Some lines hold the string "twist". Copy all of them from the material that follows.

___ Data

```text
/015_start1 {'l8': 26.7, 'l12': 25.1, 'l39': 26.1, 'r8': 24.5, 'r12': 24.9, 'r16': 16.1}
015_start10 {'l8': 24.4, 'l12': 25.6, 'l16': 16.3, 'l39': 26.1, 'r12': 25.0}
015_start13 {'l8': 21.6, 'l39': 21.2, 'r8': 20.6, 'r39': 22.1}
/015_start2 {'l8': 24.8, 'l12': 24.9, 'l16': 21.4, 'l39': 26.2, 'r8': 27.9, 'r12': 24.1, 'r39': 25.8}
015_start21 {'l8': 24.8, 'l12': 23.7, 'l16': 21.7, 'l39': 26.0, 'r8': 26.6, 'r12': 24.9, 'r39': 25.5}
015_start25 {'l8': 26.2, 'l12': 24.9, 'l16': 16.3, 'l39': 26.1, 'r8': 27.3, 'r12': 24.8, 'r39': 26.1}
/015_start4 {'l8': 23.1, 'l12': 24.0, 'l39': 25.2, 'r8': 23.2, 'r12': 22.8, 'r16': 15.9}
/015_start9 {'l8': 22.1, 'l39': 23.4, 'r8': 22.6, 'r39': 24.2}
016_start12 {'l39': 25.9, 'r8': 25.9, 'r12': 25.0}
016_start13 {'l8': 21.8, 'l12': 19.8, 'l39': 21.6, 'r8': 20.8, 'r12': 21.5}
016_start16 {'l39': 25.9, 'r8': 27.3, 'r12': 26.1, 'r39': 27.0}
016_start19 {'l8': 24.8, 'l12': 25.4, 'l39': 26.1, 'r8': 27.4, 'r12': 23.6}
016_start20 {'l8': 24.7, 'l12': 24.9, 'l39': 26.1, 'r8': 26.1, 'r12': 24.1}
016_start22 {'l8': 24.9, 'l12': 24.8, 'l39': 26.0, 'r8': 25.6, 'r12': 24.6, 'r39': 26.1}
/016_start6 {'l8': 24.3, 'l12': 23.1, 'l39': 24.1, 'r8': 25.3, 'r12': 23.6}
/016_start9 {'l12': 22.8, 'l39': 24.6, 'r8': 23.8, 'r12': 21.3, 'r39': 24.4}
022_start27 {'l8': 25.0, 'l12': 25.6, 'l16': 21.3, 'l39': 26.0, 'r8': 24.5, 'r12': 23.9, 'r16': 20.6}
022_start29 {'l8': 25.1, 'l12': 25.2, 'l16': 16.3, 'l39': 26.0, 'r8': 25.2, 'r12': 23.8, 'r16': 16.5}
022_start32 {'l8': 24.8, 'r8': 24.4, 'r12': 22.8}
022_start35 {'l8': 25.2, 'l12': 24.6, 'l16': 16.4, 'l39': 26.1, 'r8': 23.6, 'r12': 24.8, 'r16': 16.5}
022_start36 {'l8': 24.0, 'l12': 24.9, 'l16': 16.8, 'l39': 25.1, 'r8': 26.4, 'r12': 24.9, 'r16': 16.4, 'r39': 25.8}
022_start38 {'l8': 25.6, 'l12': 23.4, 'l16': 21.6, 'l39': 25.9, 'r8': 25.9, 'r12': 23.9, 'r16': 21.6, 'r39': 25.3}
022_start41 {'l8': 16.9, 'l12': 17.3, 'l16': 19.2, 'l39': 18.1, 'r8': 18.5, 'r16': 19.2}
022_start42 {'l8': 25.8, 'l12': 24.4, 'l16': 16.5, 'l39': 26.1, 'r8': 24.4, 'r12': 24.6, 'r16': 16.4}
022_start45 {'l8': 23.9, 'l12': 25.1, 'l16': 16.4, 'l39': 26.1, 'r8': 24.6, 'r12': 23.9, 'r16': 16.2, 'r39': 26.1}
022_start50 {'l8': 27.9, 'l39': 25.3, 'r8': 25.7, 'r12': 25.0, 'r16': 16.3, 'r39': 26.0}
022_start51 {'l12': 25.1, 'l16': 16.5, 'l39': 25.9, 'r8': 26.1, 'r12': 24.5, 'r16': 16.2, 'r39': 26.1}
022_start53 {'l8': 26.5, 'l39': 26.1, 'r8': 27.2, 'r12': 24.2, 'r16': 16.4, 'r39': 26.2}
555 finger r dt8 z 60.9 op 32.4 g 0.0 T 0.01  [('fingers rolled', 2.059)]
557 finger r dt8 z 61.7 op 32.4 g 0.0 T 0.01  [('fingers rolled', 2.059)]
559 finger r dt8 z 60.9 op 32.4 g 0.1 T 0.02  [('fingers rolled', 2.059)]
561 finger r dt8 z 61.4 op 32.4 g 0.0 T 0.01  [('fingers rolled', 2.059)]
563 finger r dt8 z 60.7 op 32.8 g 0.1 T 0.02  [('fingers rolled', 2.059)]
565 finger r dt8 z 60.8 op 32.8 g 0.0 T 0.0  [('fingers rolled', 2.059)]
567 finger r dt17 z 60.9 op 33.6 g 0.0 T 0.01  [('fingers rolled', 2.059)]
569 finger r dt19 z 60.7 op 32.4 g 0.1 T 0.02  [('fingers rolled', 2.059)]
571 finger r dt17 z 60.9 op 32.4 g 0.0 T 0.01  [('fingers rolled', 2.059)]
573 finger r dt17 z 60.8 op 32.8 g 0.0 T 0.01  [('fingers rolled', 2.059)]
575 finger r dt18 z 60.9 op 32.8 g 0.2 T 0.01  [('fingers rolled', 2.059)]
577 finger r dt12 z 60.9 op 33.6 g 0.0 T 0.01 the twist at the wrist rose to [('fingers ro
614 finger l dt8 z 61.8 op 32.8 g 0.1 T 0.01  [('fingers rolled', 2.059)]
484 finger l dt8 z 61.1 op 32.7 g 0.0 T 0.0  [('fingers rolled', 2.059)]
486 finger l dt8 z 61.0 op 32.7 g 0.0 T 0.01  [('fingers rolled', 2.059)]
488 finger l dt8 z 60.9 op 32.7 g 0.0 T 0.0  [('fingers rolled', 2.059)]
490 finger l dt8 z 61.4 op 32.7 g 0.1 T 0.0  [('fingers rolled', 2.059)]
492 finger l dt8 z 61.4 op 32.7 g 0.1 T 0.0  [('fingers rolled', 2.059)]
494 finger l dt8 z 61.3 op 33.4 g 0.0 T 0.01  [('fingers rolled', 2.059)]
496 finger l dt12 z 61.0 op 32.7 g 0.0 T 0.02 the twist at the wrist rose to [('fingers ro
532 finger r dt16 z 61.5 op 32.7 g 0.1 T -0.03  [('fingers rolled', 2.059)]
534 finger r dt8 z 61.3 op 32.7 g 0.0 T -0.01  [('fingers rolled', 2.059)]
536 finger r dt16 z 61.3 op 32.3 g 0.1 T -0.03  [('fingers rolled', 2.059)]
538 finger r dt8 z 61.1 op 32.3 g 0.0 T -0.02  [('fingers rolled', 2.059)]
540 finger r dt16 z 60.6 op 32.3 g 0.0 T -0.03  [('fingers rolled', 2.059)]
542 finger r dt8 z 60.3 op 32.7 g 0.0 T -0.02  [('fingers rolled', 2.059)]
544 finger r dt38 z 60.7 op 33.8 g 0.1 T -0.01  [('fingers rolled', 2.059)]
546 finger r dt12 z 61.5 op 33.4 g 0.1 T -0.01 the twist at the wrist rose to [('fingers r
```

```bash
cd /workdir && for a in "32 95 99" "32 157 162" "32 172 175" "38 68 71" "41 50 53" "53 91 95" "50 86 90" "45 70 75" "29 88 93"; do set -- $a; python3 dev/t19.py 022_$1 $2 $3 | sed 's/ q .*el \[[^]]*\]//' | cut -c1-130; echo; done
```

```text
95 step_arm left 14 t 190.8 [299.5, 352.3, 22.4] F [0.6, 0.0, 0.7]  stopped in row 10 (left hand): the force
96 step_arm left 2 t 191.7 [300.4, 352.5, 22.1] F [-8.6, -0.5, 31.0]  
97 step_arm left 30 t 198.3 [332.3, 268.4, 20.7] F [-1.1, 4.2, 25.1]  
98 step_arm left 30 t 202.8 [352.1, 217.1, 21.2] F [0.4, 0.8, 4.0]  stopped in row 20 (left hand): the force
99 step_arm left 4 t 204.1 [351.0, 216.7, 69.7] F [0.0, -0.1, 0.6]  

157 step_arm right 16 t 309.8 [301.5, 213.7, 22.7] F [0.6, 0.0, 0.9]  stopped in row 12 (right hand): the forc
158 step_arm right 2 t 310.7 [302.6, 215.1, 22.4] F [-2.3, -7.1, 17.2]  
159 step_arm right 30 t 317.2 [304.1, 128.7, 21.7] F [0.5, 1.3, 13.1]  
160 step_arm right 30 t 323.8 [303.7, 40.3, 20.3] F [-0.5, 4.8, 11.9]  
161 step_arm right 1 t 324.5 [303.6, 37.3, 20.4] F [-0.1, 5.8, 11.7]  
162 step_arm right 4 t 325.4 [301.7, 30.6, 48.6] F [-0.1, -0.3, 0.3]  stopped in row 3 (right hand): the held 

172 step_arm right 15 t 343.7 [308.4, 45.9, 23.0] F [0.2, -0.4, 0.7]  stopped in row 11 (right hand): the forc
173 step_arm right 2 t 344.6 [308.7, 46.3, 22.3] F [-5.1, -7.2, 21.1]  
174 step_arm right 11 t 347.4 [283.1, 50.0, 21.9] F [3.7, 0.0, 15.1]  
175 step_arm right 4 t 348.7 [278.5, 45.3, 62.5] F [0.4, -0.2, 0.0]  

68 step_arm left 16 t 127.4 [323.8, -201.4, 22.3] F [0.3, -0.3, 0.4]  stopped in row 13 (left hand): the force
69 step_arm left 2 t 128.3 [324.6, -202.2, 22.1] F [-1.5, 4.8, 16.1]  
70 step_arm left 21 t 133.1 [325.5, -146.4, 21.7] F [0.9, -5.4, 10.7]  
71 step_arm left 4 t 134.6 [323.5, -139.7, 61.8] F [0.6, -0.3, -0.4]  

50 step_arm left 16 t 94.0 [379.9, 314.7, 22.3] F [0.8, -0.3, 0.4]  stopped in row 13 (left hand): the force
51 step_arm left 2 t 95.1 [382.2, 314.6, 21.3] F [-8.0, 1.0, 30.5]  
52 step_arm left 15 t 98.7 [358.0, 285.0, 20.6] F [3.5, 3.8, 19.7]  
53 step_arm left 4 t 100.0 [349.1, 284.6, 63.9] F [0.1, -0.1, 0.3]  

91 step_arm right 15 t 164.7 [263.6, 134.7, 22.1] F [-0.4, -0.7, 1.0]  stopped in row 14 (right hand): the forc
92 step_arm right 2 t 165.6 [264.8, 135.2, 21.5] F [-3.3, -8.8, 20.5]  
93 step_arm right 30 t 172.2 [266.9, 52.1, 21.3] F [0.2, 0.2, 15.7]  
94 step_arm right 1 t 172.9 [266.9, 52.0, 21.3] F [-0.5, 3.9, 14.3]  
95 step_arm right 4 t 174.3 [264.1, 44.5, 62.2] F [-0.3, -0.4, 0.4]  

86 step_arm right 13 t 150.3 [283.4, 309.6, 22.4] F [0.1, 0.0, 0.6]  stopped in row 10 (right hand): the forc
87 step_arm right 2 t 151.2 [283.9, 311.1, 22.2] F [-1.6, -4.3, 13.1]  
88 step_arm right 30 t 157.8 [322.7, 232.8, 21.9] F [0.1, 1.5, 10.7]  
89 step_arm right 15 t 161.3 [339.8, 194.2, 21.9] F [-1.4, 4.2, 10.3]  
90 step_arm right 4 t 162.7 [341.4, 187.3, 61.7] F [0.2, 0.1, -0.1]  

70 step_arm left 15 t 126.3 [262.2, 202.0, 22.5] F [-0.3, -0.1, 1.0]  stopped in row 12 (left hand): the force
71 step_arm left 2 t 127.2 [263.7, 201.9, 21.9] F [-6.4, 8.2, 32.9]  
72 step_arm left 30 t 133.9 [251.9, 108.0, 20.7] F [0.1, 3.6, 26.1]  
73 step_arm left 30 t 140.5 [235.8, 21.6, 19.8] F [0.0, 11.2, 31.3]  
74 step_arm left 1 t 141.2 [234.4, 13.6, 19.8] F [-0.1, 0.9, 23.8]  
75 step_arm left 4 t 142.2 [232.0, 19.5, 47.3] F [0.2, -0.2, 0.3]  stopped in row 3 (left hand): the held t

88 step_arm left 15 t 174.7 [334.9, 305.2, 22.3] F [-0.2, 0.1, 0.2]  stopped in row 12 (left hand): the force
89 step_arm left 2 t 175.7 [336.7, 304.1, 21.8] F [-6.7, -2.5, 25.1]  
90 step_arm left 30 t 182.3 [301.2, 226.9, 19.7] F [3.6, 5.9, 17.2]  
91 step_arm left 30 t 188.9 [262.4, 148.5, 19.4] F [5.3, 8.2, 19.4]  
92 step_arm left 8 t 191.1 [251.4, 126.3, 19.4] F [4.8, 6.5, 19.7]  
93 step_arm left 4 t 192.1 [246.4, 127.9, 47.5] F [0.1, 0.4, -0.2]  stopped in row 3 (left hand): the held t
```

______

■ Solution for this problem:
577 finger r dt12 z 60.9 op 33.6 g 0.0 T 0.01 the twist at the wrist rose to [('fingers ro
496 finger l dt12 z 61.0 op 32.7 g 0.0 T 0.02 the twist at the wrist rose to [('fingers ro
546 finger r dt12 z 61.5 op 33.4 g 0.1 T -0.01 the twist at the wrist rose to [('fingers r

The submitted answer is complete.